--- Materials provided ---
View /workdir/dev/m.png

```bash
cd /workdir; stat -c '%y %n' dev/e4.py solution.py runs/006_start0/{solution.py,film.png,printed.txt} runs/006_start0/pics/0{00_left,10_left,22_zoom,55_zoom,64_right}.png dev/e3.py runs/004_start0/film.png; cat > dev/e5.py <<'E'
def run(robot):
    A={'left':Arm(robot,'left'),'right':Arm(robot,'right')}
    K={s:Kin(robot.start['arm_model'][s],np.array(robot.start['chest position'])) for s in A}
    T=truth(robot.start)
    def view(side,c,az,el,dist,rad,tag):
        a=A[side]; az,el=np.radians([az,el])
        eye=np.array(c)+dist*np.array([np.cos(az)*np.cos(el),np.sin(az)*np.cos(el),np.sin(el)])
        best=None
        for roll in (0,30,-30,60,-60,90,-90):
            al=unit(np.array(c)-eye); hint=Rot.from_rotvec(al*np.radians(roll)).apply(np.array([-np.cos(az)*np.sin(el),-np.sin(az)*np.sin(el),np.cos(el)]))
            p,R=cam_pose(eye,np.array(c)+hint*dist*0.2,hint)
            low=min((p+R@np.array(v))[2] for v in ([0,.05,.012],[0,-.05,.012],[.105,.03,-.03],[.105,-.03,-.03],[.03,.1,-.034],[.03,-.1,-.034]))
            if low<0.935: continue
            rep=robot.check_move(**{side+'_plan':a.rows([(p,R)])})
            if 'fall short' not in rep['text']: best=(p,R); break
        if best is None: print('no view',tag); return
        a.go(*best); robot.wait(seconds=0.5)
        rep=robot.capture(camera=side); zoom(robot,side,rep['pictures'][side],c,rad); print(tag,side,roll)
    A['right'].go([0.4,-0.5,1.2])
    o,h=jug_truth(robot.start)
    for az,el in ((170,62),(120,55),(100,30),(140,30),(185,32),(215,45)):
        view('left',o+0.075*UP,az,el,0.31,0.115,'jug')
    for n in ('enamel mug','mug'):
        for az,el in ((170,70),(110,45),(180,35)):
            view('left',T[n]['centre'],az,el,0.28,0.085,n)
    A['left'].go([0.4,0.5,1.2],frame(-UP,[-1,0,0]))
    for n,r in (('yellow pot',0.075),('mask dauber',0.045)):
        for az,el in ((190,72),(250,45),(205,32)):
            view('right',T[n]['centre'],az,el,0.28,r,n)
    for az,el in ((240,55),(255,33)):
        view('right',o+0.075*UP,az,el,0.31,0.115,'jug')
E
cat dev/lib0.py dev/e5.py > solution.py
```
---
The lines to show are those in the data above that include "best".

        best=None
            if 'fall short' not in rep['text']: best=(p,R); break
        if best is None: print('no view',tag); return
        a.go(*best); robot.wait(seconds=0.5)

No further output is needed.